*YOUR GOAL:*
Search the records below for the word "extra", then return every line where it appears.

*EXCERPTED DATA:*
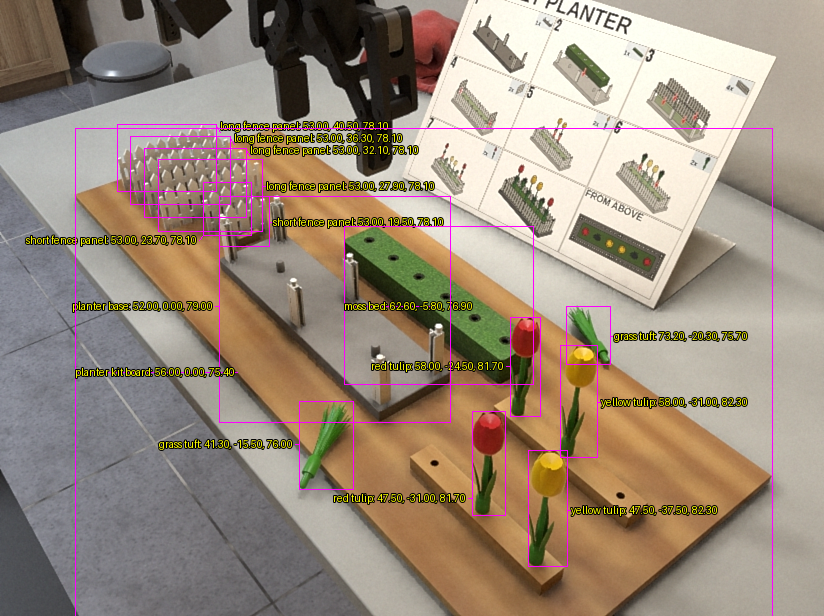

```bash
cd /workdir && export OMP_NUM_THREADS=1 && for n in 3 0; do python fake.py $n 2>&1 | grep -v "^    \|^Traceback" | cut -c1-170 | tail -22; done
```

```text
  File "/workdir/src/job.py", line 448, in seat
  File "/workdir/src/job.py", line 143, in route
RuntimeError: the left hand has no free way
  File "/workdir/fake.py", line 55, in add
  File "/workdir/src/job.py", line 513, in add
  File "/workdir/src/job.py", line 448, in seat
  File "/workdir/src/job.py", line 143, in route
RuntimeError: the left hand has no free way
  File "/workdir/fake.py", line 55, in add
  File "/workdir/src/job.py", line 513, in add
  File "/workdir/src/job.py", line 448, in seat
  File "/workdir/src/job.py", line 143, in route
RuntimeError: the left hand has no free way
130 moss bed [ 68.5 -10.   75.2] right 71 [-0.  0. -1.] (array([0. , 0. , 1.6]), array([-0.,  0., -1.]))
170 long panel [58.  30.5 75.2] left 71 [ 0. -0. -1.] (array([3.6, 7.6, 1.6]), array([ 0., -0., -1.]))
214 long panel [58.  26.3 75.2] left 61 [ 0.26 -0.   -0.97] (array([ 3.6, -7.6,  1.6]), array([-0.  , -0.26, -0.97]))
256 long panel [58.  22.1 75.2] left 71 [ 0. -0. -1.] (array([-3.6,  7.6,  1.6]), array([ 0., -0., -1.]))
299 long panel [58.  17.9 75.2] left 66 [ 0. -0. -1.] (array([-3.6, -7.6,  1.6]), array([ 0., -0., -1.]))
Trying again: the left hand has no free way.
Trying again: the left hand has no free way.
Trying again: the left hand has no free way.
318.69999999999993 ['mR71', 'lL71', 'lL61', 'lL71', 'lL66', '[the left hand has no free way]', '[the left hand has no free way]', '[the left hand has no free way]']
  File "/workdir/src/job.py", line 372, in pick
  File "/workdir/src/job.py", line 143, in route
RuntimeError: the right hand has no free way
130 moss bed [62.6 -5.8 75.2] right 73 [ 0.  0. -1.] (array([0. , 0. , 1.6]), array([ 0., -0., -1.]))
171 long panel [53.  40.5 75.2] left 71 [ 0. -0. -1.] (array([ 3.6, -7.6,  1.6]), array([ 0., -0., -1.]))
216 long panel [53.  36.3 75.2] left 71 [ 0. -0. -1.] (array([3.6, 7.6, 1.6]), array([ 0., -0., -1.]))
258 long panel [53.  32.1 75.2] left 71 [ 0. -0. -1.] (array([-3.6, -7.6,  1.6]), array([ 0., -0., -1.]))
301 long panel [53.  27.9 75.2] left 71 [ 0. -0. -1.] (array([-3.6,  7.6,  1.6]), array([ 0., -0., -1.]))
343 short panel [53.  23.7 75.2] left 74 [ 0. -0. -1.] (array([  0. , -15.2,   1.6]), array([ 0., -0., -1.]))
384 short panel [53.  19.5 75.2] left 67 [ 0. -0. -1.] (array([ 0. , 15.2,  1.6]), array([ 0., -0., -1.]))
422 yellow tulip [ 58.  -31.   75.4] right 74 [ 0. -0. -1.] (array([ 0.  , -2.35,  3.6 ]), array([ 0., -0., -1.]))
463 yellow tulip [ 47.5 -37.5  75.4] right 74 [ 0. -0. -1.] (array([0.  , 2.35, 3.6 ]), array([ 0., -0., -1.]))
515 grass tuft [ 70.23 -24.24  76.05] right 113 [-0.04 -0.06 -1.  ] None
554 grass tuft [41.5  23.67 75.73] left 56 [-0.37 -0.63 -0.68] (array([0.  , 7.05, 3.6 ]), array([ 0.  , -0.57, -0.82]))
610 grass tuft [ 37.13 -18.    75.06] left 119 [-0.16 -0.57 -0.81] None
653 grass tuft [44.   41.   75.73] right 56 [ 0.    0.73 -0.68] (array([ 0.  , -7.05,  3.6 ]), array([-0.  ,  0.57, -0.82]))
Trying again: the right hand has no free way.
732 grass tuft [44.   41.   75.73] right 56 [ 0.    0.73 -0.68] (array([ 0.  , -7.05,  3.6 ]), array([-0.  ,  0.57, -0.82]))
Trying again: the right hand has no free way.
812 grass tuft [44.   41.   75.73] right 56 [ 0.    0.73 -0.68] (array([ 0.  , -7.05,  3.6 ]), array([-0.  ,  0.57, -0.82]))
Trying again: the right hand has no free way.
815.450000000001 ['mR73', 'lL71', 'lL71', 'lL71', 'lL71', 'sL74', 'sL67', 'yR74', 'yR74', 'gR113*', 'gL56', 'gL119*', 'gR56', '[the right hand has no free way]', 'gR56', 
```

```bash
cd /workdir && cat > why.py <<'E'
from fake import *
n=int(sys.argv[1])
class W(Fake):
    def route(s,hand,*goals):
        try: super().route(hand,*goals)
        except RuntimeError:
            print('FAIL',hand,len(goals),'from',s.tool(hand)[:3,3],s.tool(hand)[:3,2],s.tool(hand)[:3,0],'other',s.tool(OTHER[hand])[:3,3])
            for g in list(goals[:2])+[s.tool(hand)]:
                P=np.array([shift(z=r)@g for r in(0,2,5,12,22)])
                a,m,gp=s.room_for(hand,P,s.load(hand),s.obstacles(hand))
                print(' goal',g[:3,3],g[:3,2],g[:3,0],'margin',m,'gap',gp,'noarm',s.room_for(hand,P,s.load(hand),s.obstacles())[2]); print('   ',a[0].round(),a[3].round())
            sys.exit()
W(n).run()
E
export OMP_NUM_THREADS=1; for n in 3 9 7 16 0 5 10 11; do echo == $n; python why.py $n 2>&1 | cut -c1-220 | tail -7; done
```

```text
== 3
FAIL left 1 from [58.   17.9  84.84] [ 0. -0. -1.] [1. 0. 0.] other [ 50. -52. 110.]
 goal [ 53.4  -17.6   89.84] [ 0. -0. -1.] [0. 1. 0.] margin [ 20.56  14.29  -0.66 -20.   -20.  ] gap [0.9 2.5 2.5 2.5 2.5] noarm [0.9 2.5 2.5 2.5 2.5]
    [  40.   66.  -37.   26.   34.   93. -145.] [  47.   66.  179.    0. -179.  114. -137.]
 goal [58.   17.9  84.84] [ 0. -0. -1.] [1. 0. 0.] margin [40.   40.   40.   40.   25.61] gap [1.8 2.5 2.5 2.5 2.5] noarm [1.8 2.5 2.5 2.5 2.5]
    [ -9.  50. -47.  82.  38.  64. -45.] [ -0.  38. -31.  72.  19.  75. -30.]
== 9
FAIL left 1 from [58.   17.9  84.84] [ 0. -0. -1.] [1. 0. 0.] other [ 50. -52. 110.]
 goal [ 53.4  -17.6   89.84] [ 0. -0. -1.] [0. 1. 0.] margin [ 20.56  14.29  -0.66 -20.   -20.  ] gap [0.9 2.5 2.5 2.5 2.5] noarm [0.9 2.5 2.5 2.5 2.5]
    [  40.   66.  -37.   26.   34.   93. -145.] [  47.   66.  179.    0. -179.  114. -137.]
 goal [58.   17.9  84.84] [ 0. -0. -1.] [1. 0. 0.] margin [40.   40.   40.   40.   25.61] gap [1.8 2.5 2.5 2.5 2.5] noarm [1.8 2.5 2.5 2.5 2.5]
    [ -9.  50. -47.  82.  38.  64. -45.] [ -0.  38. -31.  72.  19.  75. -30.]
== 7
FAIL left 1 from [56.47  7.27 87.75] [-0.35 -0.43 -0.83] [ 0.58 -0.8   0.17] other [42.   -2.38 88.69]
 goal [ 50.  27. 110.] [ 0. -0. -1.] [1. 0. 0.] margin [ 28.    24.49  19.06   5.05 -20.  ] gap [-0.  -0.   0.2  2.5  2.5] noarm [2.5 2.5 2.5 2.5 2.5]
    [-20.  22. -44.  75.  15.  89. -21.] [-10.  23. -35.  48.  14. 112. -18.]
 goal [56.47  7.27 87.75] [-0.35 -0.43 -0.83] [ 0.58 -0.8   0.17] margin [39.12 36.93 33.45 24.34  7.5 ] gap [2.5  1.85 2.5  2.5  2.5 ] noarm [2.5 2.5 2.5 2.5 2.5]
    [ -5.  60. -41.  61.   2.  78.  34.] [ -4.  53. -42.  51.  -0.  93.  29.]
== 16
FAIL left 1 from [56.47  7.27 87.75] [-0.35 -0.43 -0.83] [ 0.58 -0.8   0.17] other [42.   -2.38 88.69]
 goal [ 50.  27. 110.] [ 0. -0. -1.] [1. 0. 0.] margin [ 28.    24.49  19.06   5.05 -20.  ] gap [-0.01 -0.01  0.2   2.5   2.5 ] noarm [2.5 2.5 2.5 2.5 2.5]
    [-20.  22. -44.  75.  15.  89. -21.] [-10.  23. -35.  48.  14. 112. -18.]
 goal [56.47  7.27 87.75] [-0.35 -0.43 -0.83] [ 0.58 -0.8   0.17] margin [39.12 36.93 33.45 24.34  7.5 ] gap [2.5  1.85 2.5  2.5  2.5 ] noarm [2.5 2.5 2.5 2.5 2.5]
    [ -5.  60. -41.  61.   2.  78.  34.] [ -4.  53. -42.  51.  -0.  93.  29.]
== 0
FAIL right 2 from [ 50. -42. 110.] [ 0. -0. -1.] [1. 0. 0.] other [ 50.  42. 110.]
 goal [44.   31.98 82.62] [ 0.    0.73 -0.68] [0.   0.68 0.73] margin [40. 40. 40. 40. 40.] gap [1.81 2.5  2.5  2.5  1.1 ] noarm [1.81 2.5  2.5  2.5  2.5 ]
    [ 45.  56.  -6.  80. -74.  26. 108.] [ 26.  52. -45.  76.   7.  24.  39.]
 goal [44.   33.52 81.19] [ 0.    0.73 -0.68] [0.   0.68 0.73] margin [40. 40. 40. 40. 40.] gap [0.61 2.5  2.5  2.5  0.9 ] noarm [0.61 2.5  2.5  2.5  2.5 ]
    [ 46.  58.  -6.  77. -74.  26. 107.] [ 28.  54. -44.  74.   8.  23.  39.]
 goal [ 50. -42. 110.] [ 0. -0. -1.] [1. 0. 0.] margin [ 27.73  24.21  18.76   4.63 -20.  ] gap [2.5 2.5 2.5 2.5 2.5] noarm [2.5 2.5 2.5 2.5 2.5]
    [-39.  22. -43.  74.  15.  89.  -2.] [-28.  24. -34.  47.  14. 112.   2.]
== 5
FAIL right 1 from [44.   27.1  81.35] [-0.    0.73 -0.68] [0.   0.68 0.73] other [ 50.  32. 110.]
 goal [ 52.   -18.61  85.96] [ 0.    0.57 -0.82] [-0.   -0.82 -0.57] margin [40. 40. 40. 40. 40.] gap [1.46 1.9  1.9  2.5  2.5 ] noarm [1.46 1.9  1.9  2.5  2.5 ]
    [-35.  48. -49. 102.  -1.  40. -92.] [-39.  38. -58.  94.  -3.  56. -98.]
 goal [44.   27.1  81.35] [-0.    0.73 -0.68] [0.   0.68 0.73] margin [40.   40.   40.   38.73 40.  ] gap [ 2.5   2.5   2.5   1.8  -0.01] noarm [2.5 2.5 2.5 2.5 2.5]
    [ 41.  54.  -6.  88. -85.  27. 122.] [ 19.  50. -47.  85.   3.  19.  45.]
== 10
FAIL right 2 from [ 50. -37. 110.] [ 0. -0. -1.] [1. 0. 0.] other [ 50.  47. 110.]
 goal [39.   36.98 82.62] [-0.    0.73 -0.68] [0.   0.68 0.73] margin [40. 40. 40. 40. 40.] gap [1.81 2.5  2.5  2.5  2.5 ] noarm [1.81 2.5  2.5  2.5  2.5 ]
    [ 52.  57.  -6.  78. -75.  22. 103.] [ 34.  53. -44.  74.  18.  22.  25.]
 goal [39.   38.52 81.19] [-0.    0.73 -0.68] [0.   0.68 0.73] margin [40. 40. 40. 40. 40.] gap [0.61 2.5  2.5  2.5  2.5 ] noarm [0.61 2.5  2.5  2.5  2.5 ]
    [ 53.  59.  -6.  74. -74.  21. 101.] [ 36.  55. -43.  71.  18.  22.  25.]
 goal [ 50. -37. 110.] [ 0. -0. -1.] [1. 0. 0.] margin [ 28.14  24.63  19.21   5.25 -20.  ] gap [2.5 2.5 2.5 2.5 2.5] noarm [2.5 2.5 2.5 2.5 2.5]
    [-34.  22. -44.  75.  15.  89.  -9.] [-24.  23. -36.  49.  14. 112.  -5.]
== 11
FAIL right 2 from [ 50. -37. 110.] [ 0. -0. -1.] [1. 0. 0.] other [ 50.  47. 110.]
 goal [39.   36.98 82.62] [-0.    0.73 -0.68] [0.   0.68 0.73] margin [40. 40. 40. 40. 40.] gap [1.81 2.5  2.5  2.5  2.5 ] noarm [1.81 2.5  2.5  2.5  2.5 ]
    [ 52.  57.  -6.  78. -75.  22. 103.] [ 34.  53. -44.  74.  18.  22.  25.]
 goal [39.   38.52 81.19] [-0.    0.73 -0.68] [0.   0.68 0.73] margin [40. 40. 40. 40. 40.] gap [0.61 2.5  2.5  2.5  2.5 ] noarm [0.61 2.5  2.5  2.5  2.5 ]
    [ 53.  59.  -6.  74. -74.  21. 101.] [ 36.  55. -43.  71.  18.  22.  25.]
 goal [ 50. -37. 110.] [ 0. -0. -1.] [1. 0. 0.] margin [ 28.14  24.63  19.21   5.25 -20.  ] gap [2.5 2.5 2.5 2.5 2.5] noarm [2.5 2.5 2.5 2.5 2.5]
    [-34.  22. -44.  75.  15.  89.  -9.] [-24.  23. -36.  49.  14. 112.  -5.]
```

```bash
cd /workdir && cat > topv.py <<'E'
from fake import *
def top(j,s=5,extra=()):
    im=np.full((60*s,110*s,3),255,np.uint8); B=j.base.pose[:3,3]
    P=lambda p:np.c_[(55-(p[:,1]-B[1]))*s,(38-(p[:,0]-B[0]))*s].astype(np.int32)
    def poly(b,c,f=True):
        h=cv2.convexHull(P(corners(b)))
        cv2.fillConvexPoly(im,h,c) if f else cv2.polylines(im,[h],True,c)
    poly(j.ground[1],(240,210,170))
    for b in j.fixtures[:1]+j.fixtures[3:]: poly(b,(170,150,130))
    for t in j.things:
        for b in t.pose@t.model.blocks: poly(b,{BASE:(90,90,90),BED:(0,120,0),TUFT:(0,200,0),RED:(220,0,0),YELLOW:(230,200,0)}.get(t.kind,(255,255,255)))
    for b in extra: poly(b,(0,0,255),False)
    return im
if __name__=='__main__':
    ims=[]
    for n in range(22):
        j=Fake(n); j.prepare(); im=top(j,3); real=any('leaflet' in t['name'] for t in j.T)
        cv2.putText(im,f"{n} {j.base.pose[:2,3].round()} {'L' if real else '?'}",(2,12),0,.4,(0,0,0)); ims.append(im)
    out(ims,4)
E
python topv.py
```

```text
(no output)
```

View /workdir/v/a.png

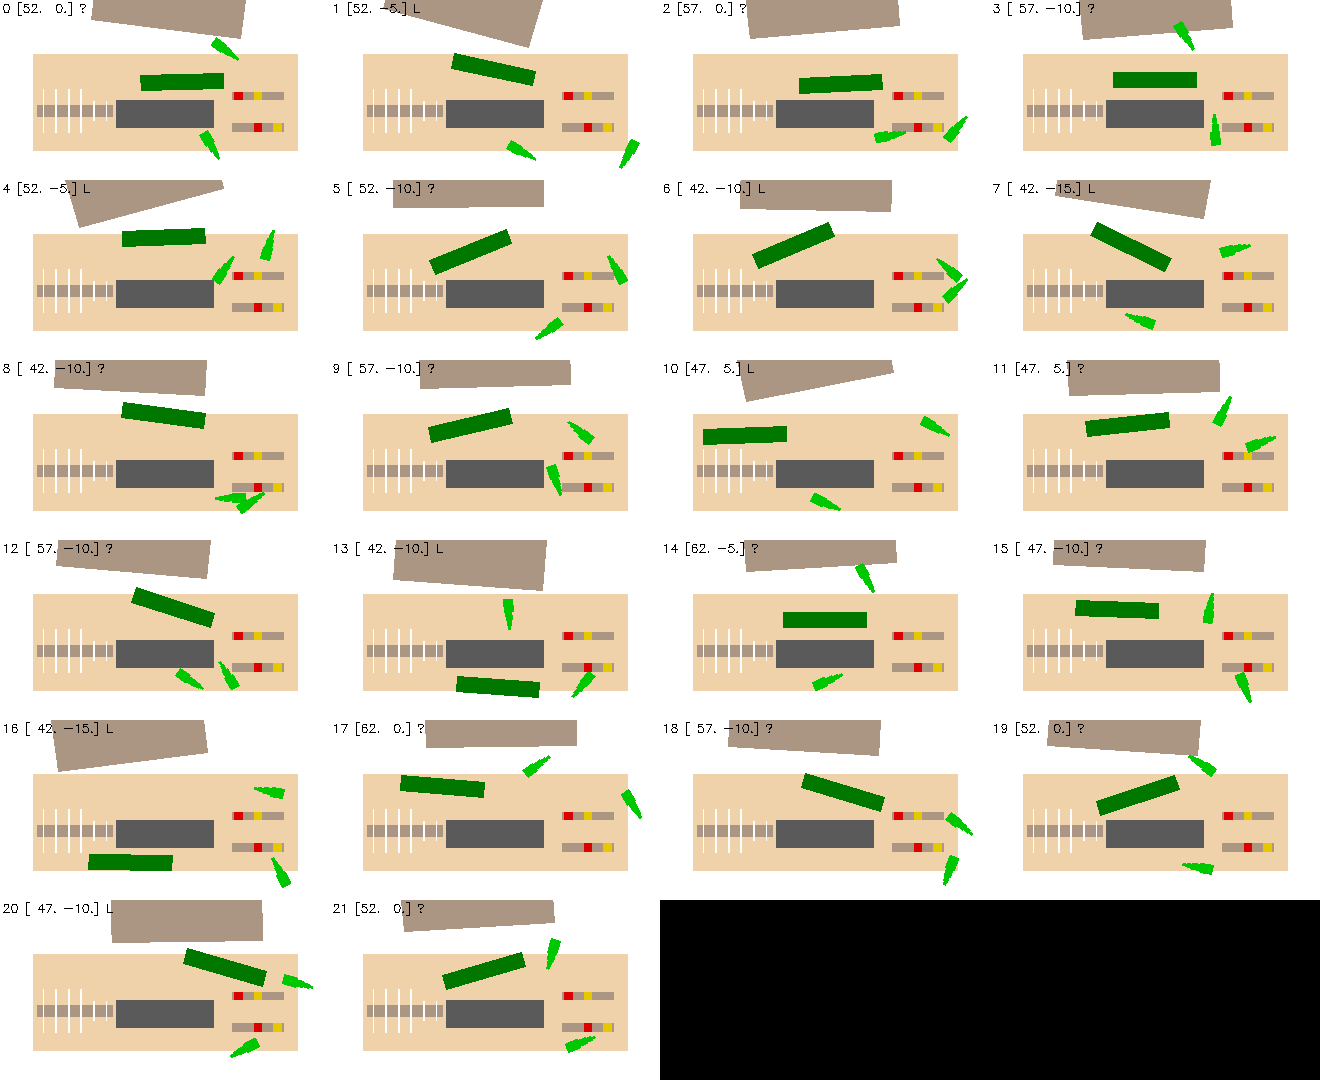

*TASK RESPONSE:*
def top(j,s=5,extra=()):
    for b in extra: poly(b,(0,0,255),False)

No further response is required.